Same here. I couldn't resist rereading that multiple times. It was a head scratcher. Gives me the impression that the author doesn't understand the details, which further undermines their arguments.
Keep reading:

"Perhaps the communities who've invested in becoming experts in Pytorch and Tensorflow will wrestle them away from their corporate masters and make them generally useful. Certainly, a lot of people will have gained skills in applying statistical techniques."

It's not just about PyTorch, but the whole ecosystem (code, cloud, and data) that these tools depend on to work, and what happens when they get integrated into an economy then disappear.

The author is Cory Doctorow, who has a very good intuition about these kinds of issues. His presentations about open source and the war on general purpose computing are very important and prescient.

(comment deleted)
What kind of bubble is AI hardware as useful/commerical models shrink in requirements.
There is already a lot of real value in scientific domain-specific models. One such example is weather forecasting. We can suddenly create forecasts with astonishing accuracy on commodity hardware in a matter of seconds, versus several hours with traditional numeric models. This is life-saving.

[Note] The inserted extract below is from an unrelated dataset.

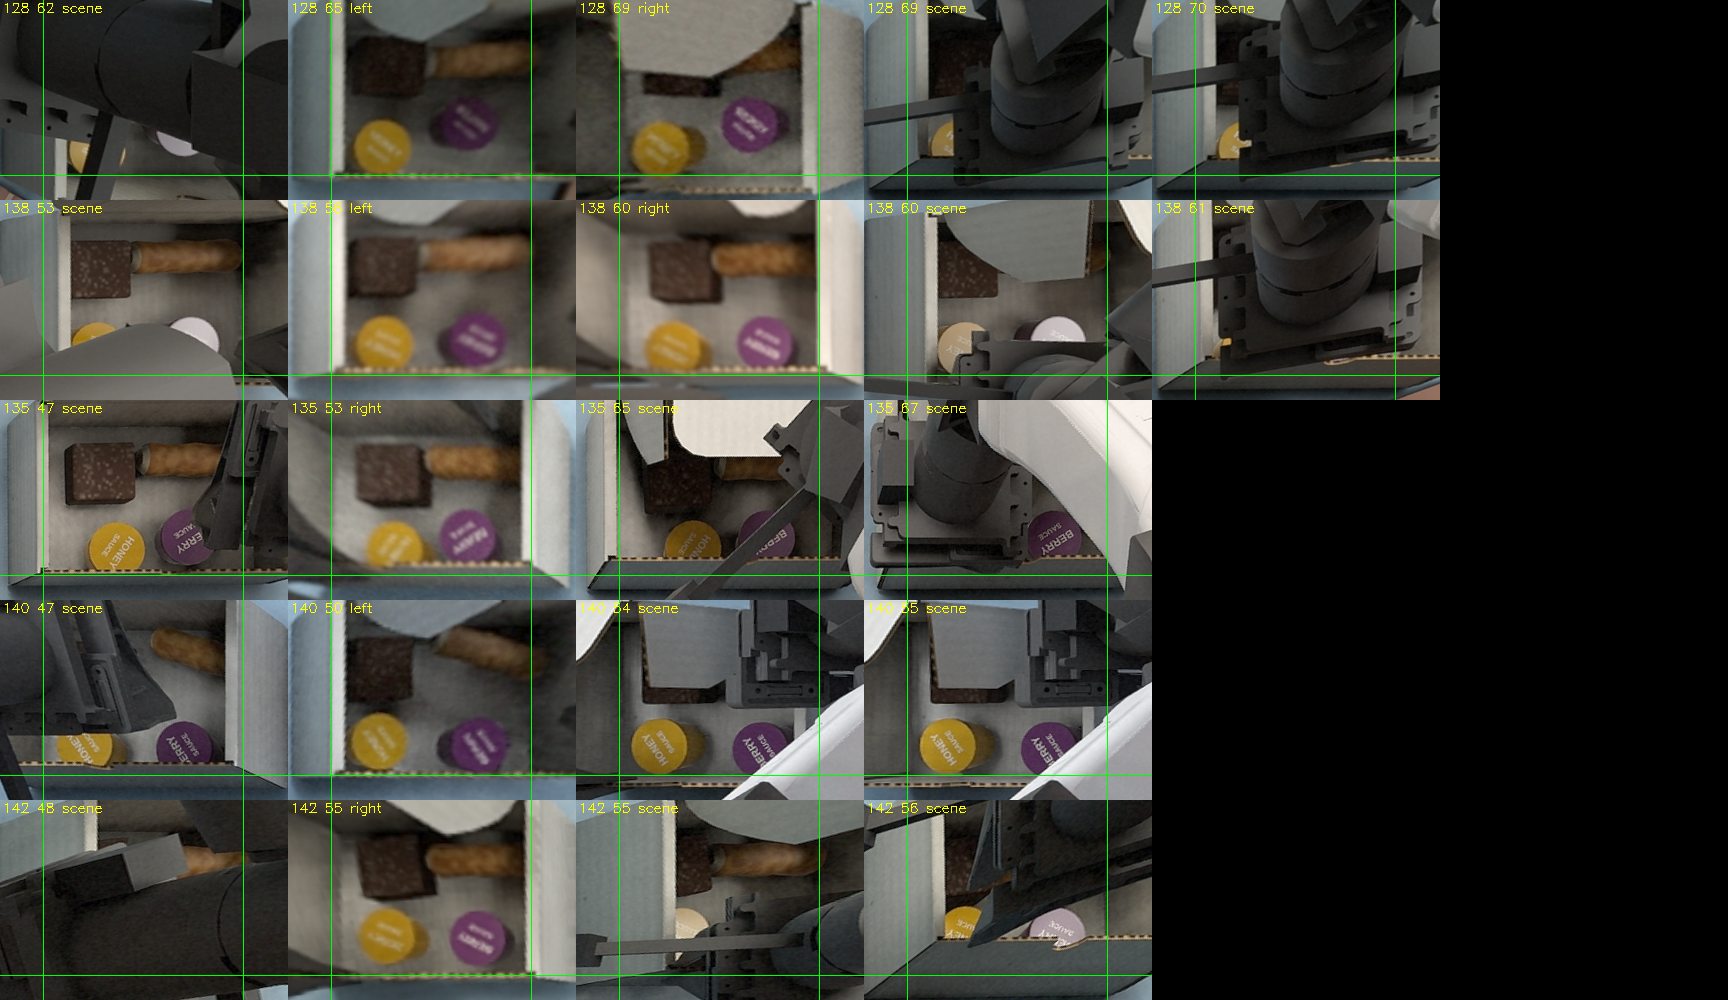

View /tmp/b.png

And it's open source, e.g.: https://github.com/NVlabs/FourCastNet

it's a dotcom bubble with the potential to not really be a bubble but turbulences
It's as if every second person on earth became a Scientologist spouting correct sounding but flawed ideas and conjectures ultimately aiming for your pocket book. But every once in a long time it discovers a useful and important new protein so you can't discount it entirely.
I don’t think the autonomous vehicle example and the radiology example are really analogous. I’ve agreed for a long time with the premise that an “almost self-driving” car isn’t much good - certainly at the consumer level the whole value proposition is that you don’t have to pay attention. But that’s a result of it being a real-time application constrained by physics. Medical diagnosis is a more deliberative process that already incorporates inputs from multiple tools.
Total nonsense article.

How does one talk about self driving and just gloss over the existence of Waymo?

Everything he says is relevant. Waymo is the exception, not the rule, and I'm sure even they are working hard to operationalize this stuff and make it actually cheaper than humans.
There are several irrelevant/incorrect statements.

PyTorch doesn't need facebook to survive. Even if pytorch did disappear tomorrow, it's wrong to suggest that all folks competent at building/using models using pytorch would have a set of useless skills. No one who understood the situation would write that. The author clearly hasn't built a model or used any of the (several) ML libraries which all have similar constructs. The skill is to be able to keep straight in your head large tensors and their shape as they go through a bunch of operations - that's not framework dependent.

"Risk intolerant" is a fancy term made up that is then used to paint every high value application as not a fit for the technology. There are many applications ( customer support, technical support, litigation research, mortgage underwriting, marketing copy, natural language queries of DBs) where LLMs are already being put to use and reducing the number of people required to do the job.

This is written by a journalist who isn't actively involved in actually building or using the technology. They misunderstand things to the point of nonsensical conclusions.

Various good arguments along the way, but I don't buy the overarching premise.

It can't both be useful and valuable enough to become pervasive and then suddenly disappear because it isn't valuable enough.

Sure some of the free VC money startup will go bust & there is hype but that doesn't make the entire thing a bubble that implodes into nothing.

Also - the fact that I derive personal value and am willing to pay to me indicates that this is less bubbly than say crypto or dot com.